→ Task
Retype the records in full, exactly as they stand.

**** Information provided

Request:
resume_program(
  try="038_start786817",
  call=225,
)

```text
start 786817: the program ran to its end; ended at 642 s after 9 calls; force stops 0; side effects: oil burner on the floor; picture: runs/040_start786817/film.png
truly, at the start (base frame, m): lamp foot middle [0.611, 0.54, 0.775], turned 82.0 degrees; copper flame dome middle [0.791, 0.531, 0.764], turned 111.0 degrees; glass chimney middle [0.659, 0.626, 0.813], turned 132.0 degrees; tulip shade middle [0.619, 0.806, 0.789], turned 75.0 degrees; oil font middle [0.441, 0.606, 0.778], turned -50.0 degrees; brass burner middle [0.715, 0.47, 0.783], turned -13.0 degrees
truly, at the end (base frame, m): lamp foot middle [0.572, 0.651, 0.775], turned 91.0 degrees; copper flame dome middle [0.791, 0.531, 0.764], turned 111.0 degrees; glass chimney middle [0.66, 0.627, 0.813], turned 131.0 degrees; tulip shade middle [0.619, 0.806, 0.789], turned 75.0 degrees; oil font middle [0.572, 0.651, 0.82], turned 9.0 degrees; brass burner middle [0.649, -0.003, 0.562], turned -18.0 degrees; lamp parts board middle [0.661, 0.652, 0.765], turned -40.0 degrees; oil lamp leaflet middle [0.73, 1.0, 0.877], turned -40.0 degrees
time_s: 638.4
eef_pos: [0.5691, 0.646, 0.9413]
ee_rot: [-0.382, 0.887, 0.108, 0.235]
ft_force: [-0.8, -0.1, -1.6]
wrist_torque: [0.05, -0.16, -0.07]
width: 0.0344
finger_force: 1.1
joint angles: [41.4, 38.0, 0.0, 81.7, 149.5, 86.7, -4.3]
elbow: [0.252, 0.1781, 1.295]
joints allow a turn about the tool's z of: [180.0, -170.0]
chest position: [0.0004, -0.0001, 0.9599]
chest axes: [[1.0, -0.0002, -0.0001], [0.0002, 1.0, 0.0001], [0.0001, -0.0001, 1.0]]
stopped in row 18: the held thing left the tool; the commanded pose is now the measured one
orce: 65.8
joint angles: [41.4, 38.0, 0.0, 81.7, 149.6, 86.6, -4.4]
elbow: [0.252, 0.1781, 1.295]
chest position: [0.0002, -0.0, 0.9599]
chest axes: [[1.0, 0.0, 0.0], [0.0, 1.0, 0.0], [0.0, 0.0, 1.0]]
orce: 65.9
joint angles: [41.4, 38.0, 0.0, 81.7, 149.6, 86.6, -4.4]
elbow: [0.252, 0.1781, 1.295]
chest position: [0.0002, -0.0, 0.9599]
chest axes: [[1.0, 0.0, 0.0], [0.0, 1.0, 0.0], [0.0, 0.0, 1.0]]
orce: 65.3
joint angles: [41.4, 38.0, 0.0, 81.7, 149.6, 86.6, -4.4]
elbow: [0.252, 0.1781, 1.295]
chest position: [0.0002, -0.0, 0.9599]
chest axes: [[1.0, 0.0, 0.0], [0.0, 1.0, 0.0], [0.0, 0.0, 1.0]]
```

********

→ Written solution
Request:
resume_program(
  try="038_start786817",
  call=225,
)

```text
start 786817: the program ran to its end; ended at 642 s after 9 calls; force stops 0; side effects: oil burner on the floor; picture: runs/040_start786817/film.png
truly, at the start (base frame, m): lamp foot middle [0.611, 0.54, 0.775], turned 82.0 degrees; copper flame dome middle [0.791, 0.531, 0.764], turned 111.0 degrees; glass chimney middle [0.659, 0.626, 0.813], turned 132.0 degrees; tulip shade middle [0.619, 0.806, 0.789], turned 75.0 degrees; oil font middle [0.441, 0.606, 0.778], turned -50.0 degrees; brass burner middle [0.715, 0.47, 0.783], turned -13.0 degrees
truly, at the end (base frame, m): lamp foot middle [0.572, 0.651, 0.775], turned 91.0 degrees; copper flame dome middle [0.791, 0.531, 0.764], turned 111.0 degrees; glass chimney middle [0.66, 0.627, 0.813], turned 131.0 degrees; tulip shade middle [0.619, 0.806, 0.789], turned 75.0 degrees; oil font middle [0.572, 0.651, 0.82], turned 9.0 degrees; brass burner middle [0.649, -0.003, 0.562], turned -18.0 degrees; lamp parts board middle [0.661, 0.652, 0.765], turned -40.0 degrees; oil lamp leaflet middle [0.73, 1.0, 0.877], turned -40.0 degrees
time_s: 638.4
eef_pos: [0.5691, 0.646, 0.9413]
ee_rot: [-0.382, 0.887, 0.108, 0.235]
ft_force: [-0.8, -0.1, -1.6]
wrist_torque: [0.05, -0.16, -0.07]
width: 0.0344
finger_force: 1.1
joint angles: [41.4, 38.0, 0.0, 81.7, 149.5, 86.7, -4.3]
elbow: [0.252, 0.1781, 1.295]
joints allow a turn about the tool's z of: [180.0, -170.0]
chest position: [0.0004, -0.0001, 0.9599]
chest axes: [[1.0, -0.0002, -0.0001], [0.0002, 1.0, 0.0001], [0.0001, -0.0001, 1.0]]
stopped in row 18: the held thing left the tool; the commanded pose is now the measured one
orce: 65.8
joint angles: [41.4, 38.0, 0.0, 81.7, 149.6, 86.6, -4.4]
elbow: [0.252, 0.1781, 1.295]
chest position: [0.0002, -0.0, 0.9599]
chest axes: [[1.0, 0.0, 0.0], [0.0, 1.0, 0.0], [0.0, 0.0, 1.0]]
orce: 65.9
joint angles: [41.4, 38.0, 0.0, 81.7, 149.6, 86.6, -4.4]
elbow: [0.252, 0.1781, 1.295]
chest position: [0.0002, -0.0, 0.9599]
chest axes: [[1.0, 0.0, 0.0], [0.0, 1.0, 0.0], [0.0, 0.0, 1.0]]
orce: 65.3
joint angles: [41.4, 38.0, 0.0, 81.7, 149.6, 86.6, -4.4]
elbow: [0.252, 0.1781, 1.295]
chest position: [0.0002, -0.0, 0.9599]
chest axes: [[1.0, 0.0, 0.0], [0.0, 1.0, 0.0], [0.0, 0.0, 1.0]]
```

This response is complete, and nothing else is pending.